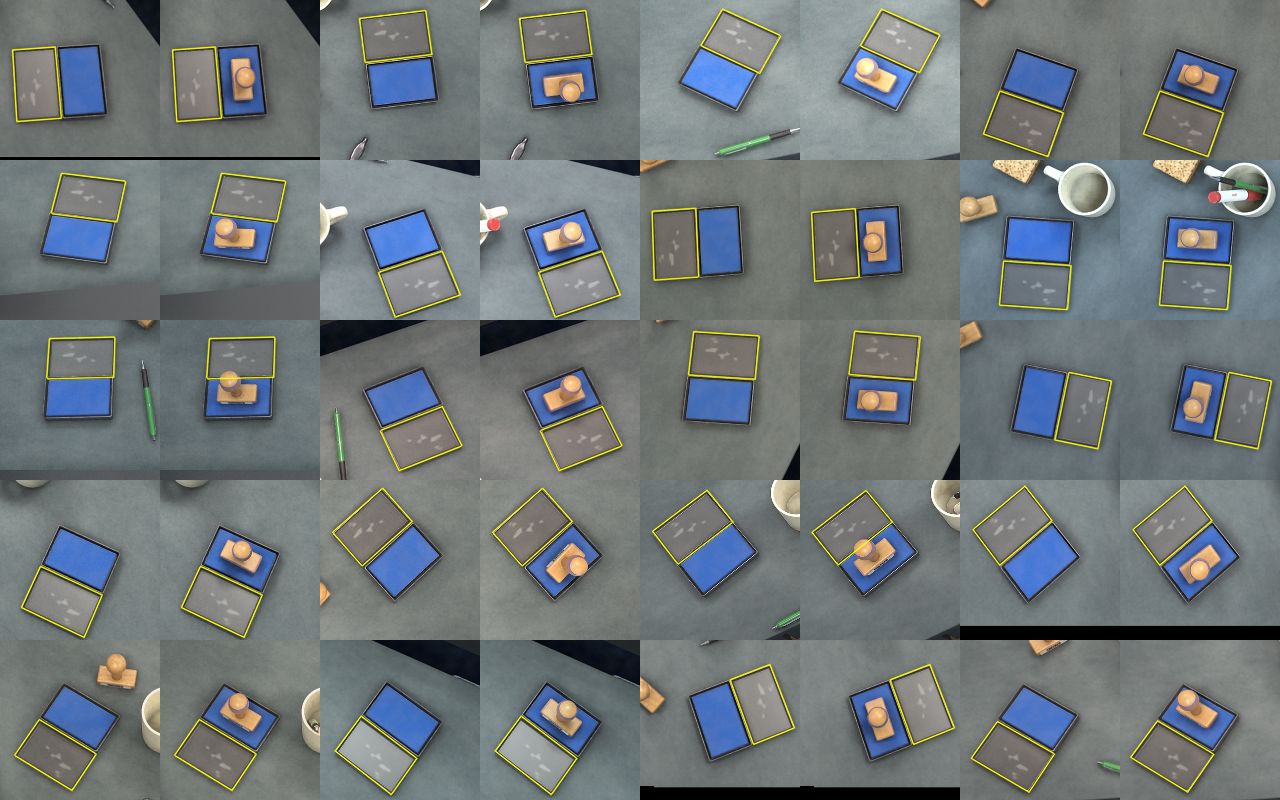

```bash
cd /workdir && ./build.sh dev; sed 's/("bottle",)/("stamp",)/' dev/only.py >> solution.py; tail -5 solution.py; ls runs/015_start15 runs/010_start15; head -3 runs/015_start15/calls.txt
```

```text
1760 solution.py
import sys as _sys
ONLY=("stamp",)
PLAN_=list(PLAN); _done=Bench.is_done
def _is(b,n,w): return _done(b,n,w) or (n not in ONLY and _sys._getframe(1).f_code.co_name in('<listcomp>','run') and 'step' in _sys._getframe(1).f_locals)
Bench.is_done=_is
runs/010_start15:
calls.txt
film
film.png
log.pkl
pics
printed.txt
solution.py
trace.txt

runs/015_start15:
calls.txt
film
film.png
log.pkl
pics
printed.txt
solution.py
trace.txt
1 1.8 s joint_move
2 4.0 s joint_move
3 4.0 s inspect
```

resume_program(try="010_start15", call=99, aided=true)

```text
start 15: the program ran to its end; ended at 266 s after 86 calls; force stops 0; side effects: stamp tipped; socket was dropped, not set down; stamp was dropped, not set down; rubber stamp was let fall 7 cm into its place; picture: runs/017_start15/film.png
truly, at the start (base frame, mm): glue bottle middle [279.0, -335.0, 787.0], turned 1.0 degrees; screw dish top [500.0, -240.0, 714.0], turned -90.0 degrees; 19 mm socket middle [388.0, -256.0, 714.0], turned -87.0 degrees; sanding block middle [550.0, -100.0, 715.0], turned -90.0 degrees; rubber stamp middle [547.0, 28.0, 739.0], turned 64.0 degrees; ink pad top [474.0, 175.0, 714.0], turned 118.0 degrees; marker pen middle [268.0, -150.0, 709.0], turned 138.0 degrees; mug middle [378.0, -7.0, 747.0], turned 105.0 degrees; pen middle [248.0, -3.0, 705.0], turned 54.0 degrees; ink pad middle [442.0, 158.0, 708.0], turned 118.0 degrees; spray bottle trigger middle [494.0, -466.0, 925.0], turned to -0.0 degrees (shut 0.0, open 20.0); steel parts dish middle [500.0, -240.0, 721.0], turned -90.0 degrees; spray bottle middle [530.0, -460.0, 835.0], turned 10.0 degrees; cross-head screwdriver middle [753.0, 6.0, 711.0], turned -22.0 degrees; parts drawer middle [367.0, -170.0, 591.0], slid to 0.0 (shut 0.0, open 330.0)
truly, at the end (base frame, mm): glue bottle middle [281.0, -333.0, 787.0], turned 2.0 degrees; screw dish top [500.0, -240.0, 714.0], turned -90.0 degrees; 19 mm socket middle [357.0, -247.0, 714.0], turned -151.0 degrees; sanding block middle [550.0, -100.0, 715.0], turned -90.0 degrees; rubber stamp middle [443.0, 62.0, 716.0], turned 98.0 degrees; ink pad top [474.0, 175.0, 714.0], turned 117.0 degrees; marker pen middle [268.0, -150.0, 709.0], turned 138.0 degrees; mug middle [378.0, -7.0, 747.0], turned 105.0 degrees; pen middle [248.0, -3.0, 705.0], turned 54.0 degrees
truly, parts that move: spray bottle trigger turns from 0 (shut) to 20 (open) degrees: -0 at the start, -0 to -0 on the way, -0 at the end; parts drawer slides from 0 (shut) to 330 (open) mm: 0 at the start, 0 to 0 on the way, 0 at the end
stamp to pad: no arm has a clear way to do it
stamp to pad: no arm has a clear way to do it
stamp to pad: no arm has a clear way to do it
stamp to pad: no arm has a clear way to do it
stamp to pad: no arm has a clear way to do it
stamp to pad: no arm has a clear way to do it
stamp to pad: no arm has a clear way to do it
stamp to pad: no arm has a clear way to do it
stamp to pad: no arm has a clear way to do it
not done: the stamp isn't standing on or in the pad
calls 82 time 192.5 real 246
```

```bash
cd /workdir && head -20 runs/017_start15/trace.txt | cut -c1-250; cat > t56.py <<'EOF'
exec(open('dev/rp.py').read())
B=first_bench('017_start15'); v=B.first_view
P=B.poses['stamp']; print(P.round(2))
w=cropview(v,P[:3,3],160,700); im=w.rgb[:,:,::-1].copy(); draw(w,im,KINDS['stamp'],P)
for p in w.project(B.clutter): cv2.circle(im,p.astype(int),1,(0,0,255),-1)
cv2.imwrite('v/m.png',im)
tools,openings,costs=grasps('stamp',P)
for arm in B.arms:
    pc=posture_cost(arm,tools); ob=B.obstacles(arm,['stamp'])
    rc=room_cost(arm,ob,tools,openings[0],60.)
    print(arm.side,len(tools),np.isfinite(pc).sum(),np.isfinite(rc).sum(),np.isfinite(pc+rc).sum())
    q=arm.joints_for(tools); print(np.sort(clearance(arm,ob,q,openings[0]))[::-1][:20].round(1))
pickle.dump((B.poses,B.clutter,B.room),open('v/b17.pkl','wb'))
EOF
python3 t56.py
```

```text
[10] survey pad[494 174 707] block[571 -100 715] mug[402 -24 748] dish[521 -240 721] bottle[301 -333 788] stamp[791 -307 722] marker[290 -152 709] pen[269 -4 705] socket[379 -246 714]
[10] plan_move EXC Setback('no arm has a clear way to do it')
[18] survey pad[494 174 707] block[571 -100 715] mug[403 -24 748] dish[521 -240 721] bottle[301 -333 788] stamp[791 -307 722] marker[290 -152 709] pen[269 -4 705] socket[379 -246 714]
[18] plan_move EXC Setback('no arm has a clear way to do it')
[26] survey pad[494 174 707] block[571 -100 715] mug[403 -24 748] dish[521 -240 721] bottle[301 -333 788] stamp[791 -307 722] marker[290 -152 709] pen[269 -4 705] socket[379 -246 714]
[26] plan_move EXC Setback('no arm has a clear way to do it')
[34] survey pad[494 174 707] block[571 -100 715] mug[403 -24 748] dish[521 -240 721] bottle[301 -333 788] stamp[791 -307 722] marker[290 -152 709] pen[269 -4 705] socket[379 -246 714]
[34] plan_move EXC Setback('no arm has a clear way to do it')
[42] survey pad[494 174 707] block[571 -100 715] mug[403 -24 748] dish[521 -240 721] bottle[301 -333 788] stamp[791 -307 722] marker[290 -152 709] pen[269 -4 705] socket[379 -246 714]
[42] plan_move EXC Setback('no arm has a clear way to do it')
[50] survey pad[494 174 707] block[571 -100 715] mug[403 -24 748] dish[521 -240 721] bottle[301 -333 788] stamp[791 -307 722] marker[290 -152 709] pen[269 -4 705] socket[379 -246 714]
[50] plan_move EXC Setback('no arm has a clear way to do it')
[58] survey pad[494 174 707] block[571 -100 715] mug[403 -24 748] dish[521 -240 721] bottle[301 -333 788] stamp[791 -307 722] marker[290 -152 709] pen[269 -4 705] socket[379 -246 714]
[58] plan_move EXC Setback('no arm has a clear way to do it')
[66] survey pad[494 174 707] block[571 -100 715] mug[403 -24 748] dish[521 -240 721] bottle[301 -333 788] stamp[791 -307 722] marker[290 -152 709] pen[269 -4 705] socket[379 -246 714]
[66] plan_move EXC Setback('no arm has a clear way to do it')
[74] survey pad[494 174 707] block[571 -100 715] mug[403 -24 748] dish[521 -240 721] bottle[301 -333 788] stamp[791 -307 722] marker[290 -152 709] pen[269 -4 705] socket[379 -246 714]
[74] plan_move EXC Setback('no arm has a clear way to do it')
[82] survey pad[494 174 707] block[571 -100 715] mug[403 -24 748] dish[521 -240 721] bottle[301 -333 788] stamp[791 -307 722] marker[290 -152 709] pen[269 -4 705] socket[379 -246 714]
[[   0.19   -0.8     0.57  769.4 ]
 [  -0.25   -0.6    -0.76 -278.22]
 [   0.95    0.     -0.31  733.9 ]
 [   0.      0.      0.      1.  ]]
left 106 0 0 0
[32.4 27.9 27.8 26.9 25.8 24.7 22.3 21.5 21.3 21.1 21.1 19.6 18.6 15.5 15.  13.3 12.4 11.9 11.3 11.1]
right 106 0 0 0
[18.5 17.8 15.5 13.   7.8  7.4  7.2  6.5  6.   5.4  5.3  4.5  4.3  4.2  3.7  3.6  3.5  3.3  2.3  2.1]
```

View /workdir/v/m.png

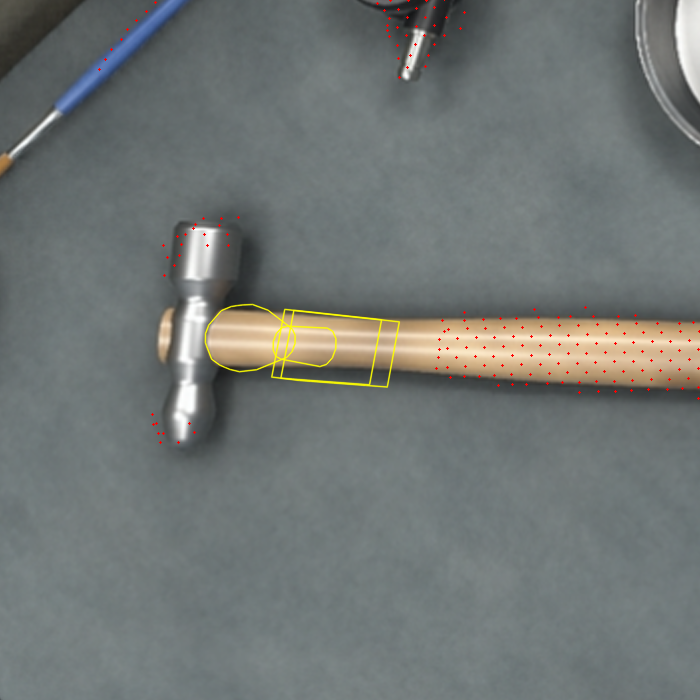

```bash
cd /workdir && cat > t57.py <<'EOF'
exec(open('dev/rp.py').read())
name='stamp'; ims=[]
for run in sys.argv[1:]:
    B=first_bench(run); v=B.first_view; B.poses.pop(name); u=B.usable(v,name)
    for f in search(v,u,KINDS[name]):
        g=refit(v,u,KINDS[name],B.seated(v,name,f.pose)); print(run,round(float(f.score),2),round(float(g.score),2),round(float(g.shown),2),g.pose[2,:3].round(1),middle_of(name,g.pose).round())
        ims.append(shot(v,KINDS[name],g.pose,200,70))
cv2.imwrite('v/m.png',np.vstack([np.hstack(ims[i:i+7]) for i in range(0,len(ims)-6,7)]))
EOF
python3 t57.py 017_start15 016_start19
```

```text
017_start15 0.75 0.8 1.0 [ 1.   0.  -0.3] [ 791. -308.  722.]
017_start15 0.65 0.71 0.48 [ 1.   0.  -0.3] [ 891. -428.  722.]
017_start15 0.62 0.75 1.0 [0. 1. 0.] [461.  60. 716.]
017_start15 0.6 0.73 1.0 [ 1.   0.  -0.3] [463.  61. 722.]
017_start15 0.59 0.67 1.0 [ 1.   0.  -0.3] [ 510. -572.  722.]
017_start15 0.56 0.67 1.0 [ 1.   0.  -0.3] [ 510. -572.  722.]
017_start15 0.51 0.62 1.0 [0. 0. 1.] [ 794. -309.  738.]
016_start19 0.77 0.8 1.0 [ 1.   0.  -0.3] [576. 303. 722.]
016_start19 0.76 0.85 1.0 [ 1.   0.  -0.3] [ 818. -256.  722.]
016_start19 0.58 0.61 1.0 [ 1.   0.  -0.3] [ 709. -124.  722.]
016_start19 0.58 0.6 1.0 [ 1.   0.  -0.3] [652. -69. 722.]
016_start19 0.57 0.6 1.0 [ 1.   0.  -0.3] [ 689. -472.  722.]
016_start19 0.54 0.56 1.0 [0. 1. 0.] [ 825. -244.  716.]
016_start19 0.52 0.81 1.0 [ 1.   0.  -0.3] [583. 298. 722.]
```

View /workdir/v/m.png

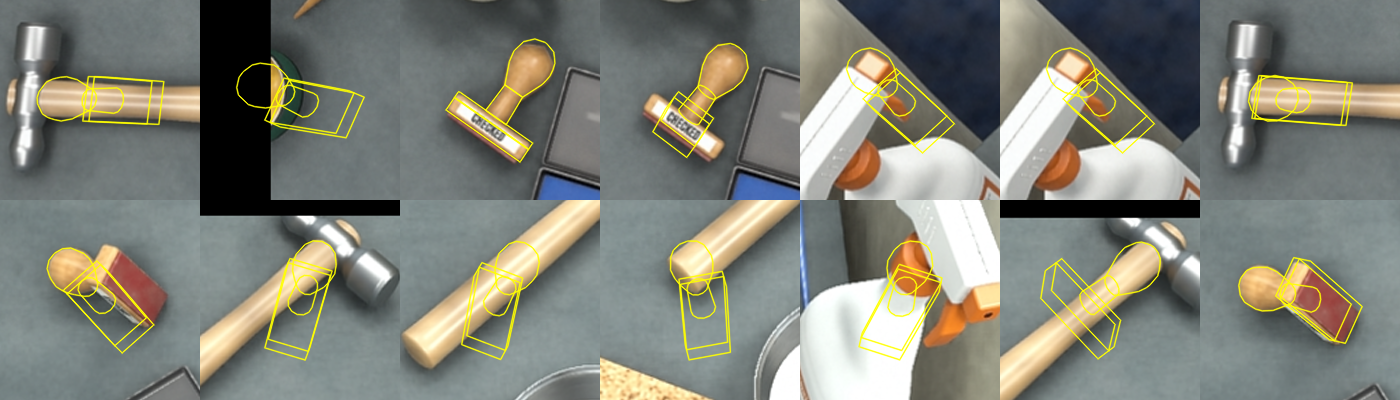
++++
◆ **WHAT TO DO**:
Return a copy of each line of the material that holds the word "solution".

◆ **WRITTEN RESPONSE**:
cd /workdir && ./build.sh dev; sed 's/("bottle",)/("stamp",)/' dev/only.py >> solution.py; tail -5 solution.py; ls runs/015_start15 runs/010_start15; head -3 runs/015_start15/calls.txt
1760 solution.py
solution.py
solution.py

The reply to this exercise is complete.